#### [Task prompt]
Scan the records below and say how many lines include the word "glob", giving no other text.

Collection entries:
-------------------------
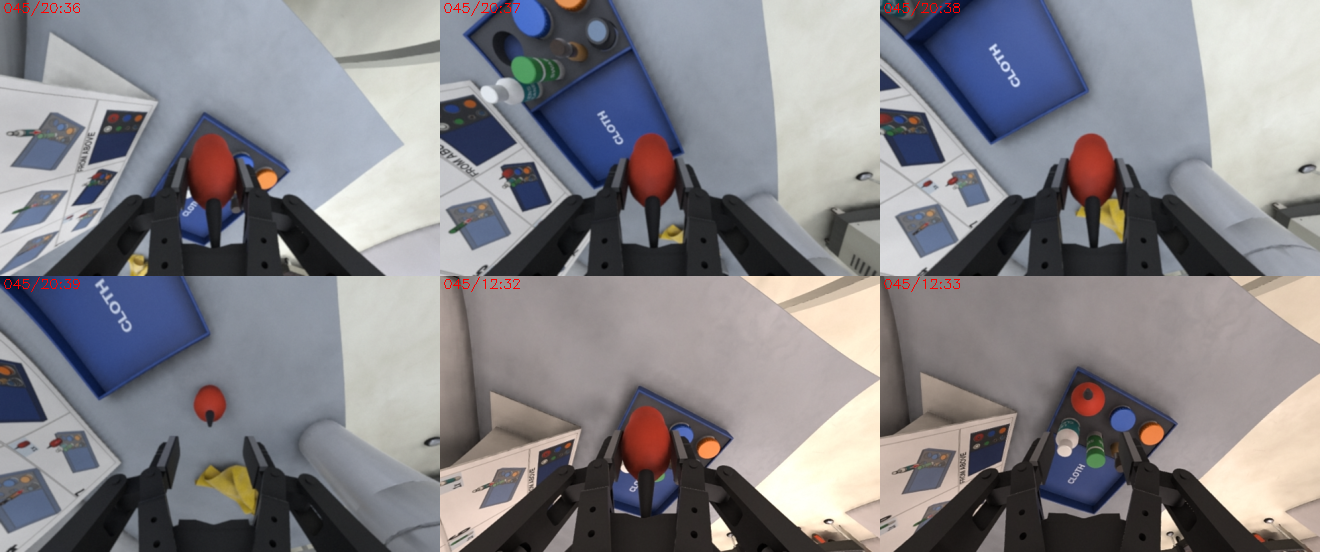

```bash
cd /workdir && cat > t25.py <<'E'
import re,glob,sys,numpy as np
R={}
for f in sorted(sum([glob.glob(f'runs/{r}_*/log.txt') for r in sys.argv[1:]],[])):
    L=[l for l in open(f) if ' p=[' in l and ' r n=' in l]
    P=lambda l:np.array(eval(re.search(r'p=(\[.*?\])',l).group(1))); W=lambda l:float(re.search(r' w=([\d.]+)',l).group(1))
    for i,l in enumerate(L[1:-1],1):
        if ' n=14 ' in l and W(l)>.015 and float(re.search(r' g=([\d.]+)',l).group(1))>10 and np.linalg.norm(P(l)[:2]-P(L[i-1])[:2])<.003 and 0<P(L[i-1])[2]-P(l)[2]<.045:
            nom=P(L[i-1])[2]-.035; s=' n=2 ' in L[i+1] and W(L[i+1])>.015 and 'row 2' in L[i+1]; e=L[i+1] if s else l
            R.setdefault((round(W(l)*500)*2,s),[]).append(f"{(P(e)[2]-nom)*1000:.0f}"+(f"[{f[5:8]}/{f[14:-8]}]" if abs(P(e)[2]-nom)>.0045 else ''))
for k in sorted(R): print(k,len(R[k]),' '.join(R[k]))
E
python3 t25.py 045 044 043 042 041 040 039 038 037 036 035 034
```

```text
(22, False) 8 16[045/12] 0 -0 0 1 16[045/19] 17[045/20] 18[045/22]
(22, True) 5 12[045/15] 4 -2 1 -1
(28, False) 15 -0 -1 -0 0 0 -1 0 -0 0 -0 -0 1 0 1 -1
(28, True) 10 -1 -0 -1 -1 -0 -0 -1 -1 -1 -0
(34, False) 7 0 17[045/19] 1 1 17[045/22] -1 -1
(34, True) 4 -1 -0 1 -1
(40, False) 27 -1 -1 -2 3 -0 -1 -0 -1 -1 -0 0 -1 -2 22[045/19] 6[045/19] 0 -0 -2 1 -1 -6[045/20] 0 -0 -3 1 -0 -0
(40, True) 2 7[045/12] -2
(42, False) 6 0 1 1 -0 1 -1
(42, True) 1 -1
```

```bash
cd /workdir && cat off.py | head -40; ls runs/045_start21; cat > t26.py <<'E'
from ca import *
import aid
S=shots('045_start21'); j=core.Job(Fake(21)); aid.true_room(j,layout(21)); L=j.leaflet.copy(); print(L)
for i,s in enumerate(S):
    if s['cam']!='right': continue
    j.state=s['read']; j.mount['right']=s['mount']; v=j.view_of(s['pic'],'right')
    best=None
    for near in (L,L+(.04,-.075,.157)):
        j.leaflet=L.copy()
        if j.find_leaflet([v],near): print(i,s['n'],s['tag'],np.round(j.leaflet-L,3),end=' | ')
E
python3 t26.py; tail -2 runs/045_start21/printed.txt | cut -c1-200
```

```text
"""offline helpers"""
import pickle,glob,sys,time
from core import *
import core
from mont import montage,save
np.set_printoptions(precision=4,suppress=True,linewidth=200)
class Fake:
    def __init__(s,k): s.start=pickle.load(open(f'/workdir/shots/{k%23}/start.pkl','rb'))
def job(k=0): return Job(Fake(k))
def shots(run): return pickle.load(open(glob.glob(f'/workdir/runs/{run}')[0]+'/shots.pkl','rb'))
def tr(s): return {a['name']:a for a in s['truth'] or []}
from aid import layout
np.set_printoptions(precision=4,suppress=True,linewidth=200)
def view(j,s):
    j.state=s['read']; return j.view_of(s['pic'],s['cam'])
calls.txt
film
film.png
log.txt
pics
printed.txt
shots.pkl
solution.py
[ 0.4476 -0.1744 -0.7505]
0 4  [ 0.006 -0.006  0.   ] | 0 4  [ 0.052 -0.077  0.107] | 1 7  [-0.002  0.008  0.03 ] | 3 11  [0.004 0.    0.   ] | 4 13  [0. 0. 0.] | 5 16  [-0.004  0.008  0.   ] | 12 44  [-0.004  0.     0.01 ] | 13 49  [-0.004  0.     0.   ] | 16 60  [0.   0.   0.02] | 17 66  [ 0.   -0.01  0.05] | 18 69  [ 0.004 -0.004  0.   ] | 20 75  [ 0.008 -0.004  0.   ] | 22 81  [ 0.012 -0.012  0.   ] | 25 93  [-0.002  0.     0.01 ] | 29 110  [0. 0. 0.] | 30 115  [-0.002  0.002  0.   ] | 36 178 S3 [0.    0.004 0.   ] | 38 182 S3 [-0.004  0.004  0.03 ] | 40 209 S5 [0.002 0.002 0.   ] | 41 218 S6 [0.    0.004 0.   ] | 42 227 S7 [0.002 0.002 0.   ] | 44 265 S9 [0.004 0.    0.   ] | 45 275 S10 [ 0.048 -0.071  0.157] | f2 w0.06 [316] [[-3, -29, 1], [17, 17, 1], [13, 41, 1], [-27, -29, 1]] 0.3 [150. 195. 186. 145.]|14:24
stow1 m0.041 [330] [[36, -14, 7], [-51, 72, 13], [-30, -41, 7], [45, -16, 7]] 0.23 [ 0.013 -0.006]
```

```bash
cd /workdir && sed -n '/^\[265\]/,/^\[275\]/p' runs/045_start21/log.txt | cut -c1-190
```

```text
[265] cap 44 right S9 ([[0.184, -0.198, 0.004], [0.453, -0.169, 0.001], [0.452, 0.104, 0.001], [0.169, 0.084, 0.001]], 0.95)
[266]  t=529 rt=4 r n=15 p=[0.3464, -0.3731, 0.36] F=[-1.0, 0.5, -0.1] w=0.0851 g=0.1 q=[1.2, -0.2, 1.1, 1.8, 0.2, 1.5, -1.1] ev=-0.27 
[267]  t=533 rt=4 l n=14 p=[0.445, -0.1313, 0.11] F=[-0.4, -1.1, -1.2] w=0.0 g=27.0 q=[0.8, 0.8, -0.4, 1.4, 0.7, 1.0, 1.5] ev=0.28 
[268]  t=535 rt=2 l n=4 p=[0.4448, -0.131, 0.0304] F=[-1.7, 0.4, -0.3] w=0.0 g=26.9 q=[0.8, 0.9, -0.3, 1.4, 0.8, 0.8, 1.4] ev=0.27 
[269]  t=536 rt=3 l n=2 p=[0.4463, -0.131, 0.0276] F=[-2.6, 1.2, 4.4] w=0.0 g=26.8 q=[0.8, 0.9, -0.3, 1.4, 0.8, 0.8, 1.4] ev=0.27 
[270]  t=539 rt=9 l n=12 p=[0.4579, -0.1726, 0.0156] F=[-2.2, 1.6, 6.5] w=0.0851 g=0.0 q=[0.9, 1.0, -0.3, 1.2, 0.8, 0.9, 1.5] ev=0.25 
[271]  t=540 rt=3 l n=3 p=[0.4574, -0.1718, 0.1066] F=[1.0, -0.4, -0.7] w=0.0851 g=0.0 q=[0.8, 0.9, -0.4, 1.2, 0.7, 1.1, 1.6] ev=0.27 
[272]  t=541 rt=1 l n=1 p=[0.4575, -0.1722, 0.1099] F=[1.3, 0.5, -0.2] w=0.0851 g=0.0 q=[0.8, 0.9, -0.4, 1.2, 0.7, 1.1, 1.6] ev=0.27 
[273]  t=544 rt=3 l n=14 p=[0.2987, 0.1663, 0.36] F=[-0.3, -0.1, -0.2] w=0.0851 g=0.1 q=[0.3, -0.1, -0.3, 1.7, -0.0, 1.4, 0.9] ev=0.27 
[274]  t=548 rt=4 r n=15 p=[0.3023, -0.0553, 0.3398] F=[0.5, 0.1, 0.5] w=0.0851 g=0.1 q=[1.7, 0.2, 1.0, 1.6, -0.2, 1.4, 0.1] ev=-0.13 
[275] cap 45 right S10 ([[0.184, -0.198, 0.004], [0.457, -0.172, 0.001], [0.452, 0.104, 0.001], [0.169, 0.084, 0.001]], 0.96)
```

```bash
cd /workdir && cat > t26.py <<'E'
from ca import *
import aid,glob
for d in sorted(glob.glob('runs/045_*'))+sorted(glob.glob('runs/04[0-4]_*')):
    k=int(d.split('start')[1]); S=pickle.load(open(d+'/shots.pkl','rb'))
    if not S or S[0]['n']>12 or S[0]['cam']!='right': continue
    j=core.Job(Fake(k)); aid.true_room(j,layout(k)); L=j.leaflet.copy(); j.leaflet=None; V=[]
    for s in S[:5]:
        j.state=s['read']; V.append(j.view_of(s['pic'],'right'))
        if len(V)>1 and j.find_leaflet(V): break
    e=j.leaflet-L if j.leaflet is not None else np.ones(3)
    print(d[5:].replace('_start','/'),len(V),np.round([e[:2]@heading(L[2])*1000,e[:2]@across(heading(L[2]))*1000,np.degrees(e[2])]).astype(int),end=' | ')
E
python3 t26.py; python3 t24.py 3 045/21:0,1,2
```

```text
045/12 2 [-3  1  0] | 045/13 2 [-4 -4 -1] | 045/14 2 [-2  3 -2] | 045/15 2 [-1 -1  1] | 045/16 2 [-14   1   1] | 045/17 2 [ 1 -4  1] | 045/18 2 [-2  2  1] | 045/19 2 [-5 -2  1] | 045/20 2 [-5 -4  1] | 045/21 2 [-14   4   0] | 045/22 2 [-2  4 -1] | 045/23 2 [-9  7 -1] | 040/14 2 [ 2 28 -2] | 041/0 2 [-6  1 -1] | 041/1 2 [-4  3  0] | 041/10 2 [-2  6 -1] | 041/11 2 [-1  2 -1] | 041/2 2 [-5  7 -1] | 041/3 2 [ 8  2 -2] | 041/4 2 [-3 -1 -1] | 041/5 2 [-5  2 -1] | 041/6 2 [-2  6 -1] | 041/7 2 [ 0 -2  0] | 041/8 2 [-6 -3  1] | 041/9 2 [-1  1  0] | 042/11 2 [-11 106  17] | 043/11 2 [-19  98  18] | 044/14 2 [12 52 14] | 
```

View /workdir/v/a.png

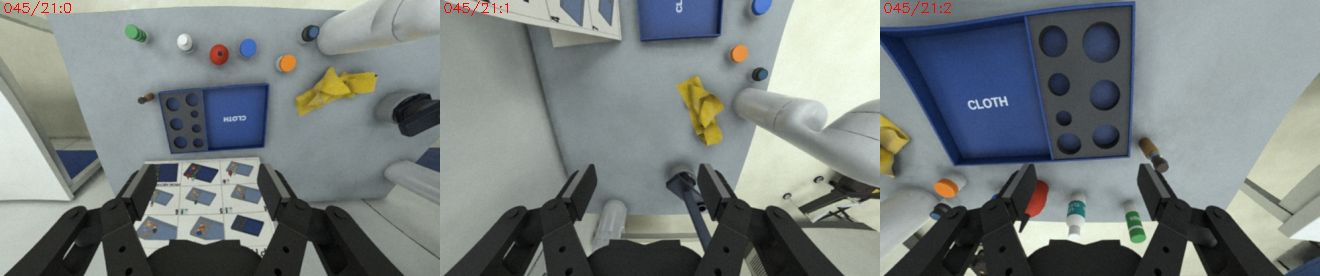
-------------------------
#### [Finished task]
6